Schools are closed. So what’s replacing student nutrition programs?

Principals are mobilizing to get food to families in need

As principal of Queen Mary Public School, Sonal Gohil knows how important food at school is. “Many of our families rely on student nutrition programs,” she says. “We often have children coming to the office at nutrition breaks looking for a little bit more to eat, and we always have something to give them.” Keeping kids fed at school isn’t just about physical health — it also helps them to learn better. 

So when March Break came to an end this year but schools didn’t reopen, Gohil and the school’s breakfast program coordinator, Heather McLaughlin, realized they’d have to find a new way to get food to families in the neighbourhood.

In the first few weeks after school was closed, McLaughlin started delivering food bags to families who she and Gohil knew were particularly reliant on the school’s breakfast program.

They also put out a call on social media and the school’s other communications channels inviting families to email Gohil if they needed extra food, and some did. “I think it’s lovely that our families feel safe enough to reach out to the school principal to say ‘hey I’d like a little support,’” Gohil says.

Gohil herself made a round of deliveries a few weeks ago, giving families grocery store gift cards. While it’s certainly a new role for her, she says she has embraced it. “It’s no different really than taking care of our families when we’re in school,” she says.

Gohil says Queen Mary wouldn’t be able to continue offering food through the pandemic without the help of local non-profit Food For Kids — that’s who gave them the gift cards, for example.

Food For Kids coordinates and supports student nutrition programs throughout Peterborough city and county. Last year, they helped serve more than 2 million meals to 18,000 students in 49 schools, mostly relying on volunteers, program coordinator Angela Fuchs says.
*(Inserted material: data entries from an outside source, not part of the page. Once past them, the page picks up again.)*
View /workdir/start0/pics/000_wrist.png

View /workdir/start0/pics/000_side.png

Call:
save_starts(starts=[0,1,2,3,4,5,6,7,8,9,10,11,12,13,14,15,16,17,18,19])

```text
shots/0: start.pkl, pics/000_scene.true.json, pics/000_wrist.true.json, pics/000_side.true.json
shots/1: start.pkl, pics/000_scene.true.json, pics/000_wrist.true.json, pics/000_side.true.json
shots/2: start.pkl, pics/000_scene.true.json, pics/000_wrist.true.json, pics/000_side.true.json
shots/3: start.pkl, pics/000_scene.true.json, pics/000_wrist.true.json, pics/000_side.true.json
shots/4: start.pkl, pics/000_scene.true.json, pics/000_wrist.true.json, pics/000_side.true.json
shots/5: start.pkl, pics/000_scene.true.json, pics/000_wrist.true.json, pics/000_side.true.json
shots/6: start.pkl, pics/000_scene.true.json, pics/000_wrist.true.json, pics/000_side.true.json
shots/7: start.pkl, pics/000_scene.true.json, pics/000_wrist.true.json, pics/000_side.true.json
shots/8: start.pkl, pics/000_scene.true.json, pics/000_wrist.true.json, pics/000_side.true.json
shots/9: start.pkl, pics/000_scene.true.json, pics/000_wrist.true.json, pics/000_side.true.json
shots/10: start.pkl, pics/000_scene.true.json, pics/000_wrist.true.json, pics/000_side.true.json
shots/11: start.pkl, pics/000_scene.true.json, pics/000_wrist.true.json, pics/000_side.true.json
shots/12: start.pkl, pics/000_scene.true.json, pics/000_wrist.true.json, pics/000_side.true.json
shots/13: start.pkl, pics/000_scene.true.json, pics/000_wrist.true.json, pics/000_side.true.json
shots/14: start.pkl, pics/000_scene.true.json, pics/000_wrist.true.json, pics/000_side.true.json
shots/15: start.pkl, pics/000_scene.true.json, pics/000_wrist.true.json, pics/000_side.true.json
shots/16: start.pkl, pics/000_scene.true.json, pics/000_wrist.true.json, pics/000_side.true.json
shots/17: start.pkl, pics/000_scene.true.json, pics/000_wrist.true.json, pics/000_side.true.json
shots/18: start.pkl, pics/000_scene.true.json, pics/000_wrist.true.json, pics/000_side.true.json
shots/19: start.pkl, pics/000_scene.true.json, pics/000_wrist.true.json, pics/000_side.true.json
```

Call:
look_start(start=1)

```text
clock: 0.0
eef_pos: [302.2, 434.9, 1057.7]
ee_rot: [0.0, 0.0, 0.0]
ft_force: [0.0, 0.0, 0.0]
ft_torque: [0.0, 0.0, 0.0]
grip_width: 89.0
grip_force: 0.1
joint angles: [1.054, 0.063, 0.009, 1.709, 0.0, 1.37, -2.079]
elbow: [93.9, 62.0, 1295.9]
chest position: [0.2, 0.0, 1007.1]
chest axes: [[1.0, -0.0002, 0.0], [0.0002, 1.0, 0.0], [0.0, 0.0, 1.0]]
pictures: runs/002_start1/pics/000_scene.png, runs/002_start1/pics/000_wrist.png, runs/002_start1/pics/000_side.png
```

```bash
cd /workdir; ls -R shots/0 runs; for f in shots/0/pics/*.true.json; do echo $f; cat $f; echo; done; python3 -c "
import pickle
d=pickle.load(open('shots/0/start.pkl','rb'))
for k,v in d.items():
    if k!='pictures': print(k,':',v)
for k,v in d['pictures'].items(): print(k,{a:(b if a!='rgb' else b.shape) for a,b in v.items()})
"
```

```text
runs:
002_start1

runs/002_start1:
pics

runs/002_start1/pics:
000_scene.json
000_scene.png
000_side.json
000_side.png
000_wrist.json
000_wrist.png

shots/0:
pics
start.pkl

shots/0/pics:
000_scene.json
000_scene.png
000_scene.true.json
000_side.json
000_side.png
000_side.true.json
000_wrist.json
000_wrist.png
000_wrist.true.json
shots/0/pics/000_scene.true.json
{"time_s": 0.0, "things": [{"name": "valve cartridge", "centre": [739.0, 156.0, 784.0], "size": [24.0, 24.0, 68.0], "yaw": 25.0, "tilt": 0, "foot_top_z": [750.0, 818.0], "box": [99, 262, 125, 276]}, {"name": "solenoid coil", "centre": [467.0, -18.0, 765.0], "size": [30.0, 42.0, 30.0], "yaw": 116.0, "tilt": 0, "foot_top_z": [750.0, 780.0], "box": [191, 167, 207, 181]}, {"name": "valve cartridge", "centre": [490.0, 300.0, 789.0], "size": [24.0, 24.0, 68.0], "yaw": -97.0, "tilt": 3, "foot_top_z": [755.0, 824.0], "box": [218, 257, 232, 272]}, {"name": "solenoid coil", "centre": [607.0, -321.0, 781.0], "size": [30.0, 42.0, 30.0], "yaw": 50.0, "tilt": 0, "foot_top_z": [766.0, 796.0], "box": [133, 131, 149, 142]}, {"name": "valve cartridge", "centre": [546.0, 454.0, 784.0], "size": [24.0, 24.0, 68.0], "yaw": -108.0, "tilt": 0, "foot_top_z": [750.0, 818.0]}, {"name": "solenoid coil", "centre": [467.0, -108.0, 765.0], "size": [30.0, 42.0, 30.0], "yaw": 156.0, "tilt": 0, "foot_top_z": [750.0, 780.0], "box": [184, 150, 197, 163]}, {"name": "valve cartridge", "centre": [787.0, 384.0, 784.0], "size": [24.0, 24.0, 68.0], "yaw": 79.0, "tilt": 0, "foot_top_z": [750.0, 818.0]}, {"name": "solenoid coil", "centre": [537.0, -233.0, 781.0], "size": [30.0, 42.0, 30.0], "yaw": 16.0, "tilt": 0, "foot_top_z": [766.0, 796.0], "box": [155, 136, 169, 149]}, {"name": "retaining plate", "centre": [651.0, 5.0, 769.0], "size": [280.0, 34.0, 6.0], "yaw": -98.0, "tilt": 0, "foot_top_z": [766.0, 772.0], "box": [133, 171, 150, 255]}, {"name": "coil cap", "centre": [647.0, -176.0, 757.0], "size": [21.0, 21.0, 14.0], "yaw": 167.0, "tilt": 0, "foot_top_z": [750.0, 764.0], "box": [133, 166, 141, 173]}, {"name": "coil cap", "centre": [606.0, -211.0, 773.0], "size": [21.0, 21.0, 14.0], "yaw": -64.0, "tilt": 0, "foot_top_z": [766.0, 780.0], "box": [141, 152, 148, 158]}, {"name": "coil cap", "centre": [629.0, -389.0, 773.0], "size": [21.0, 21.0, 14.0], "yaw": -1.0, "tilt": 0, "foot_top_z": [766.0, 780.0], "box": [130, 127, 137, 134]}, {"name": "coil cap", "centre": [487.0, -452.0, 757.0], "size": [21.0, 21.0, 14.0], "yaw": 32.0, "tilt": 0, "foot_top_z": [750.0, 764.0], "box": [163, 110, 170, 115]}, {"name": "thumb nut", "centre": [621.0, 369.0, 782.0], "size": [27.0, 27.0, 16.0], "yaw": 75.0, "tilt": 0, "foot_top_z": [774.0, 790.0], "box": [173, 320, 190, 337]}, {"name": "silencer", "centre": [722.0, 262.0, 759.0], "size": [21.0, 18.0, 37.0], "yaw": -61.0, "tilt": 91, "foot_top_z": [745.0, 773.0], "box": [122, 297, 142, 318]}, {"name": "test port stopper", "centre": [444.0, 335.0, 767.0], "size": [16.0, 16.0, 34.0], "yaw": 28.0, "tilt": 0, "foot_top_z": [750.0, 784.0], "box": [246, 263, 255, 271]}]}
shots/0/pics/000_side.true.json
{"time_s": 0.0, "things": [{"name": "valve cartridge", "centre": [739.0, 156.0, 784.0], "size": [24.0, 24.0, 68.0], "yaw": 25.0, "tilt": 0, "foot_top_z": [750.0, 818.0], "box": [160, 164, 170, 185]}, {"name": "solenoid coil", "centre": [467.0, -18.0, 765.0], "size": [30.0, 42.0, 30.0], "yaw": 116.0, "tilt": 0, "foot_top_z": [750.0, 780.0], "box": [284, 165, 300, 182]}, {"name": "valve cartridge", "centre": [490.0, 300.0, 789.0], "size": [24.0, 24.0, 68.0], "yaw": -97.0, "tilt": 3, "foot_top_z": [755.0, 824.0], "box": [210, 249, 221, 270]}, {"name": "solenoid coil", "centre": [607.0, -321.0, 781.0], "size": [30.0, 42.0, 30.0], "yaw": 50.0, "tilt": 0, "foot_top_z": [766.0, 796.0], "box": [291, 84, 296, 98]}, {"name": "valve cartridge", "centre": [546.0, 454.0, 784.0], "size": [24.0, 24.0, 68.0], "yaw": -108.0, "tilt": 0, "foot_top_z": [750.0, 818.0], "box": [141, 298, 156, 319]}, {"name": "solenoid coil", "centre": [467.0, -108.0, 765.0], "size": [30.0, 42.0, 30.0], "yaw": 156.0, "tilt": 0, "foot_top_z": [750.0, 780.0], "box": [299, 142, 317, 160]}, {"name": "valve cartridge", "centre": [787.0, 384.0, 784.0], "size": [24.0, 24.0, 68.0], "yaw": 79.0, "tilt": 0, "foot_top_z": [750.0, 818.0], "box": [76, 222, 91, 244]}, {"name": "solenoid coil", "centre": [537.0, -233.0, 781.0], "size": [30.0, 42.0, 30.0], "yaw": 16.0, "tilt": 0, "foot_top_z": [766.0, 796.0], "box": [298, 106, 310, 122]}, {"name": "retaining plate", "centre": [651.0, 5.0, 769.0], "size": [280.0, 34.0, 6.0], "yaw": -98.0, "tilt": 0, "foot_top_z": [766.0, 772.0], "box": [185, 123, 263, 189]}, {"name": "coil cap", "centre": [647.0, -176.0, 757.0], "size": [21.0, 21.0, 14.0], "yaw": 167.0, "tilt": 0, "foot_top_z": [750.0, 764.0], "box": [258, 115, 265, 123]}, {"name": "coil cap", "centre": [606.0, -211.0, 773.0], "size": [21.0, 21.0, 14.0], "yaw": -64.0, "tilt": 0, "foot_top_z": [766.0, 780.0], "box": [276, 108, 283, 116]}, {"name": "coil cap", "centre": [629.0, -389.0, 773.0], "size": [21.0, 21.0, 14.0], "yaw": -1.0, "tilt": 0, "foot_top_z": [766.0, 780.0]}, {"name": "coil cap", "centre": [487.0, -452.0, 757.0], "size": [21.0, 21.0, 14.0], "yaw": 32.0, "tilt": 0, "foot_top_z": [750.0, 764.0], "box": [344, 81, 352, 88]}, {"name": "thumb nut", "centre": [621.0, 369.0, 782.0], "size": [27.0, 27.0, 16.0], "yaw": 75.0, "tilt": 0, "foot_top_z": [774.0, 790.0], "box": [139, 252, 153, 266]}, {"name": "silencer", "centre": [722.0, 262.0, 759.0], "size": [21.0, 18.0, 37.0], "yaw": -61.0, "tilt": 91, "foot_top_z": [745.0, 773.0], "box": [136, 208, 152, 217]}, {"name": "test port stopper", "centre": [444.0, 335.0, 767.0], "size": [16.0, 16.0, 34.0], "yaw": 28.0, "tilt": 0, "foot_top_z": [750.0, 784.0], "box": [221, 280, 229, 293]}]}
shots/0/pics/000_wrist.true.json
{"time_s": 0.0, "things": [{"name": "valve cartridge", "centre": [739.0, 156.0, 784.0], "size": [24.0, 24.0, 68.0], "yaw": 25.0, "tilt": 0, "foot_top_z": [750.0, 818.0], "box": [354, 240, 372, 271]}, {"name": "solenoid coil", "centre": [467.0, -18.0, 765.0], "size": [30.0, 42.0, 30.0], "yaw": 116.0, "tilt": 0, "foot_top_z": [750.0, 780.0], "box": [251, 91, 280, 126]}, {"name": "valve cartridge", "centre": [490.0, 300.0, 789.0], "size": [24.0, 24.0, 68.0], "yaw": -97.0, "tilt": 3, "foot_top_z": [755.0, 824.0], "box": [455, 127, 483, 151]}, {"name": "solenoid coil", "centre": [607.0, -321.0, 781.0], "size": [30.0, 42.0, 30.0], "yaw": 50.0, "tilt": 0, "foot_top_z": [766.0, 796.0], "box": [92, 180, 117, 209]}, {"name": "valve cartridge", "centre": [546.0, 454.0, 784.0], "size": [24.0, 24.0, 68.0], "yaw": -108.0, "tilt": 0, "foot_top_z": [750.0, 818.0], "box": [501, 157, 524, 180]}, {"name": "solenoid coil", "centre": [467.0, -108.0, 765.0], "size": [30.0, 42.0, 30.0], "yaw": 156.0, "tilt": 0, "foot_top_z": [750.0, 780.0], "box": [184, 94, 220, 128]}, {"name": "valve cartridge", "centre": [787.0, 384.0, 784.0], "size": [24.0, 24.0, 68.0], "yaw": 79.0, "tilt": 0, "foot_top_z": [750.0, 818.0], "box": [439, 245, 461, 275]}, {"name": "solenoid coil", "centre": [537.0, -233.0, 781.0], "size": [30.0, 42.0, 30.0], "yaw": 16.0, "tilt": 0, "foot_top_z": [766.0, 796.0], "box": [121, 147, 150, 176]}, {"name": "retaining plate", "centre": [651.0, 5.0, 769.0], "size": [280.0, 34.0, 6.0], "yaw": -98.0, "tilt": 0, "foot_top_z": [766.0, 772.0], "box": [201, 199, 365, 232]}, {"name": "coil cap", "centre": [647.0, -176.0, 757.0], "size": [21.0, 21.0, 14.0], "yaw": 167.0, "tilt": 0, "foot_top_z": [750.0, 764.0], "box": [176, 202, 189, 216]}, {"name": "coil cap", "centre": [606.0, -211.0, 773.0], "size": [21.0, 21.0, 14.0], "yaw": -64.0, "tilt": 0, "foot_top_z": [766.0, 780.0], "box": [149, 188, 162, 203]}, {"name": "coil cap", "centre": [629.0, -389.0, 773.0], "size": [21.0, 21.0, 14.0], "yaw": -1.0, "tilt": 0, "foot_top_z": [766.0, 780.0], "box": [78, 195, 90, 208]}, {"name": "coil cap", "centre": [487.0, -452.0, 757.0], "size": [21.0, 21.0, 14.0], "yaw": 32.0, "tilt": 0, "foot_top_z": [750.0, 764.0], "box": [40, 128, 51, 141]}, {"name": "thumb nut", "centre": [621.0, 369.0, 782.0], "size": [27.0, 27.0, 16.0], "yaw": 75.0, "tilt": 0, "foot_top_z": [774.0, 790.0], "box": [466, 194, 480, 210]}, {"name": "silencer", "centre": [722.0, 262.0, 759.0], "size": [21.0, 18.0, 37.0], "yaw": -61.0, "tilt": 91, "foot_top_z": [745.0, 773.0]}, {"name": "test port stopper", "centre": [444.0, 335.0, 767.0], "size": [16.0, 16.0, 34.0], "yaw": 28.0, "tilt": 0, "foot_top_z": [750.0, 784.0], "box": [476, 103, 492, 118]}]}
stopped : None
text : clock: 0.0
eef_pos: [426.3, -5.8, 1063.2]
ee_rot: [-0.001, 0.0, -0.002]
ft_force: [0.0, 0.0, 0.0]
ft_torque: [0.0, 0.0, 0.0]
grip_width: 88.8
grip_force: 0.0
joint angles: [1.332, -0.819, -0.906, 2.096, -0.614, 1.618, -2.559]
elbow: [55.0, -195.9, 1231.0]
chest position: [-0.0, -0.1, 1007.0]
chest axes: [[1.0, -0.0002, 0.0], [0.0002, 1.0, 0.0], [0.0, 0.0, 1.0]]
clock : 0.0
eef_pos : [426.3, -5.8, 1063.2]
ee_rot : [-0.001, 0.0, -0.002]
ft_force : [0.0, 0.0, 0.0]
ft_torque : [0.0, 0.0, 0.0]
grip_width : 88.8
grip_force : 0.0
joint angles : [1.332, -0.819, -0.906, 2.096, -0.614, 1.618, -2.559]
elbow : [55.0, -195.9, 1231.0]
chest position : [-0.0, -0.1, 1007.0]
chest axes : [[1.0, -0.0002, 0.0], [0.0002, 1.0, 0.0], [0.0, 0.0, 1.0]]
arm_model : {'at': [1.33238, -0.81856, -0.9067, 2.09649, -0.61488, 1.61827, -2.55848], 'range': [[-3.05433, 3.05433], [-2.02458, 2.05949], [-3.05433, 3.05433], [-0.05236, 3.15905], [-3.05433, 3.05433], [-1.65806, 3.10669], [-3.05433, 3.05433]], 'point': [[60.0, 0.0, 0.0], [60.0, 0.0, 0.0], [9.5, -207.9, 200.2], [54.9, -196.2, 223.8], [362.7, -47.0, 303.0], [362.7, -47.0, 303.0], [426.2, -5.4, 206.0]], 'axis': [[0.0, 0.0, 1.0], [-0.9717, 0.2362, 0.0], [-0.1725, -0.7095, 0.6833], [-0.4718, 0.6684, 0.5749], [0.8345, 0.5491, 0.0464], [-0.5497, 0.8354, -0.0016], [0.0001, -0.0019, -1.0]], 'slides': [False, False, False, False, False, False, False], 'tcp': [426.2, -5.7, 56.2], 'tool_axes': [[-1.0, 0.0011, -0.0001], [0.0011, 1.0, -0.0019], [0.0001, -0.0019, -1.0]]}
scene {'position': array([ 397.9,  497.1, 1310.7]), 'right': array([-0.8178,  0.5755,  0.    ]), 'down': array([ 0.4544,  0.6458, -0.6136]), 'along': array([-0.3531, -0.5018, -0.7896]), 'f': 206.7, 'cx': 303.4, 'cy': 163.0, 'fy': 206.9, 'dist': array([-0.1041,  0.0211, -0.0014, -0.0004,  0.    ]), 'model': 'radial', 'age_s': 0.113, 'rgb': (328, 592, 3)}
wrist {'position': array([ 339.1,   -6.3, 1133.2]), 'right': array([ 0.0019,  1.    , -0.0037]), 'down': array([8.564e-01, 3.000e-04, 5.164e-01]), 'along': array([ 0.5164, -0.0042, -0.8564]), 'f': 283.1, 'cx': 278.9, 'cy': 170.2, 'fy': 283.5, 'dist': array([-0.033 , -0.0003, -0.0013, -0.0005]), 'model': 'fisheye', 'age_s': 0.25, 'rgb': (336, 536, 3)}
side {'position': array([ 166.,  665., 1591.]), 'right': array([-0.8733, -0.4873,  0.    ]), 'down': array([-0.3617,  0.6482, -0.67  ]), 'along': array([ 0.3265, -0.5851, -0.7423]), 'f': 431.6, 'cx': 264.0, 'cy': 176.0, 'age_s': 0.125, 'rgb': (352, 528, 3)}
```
Last month, the United Way and the Community Foundation of Greater Peterborough provided funding to Food For Kids to support the charity’s operations through the pandemic. The Breakfast Club of Canada has also provided funds. Food For Kids has used the extra money to purchase gift cards for principals to distribute, and they’ve also been donating food to Kawartha Food Share for distribution through local food banks.

“We want the families to know that they’re not forgotten and that we are working hard to continue to support them through all of this,” Fuchs says.

Food charity not a long-term solution

According to research released by Peterborough Public Health in December, 30 percent of local families with children under 18 are facing food insecurity.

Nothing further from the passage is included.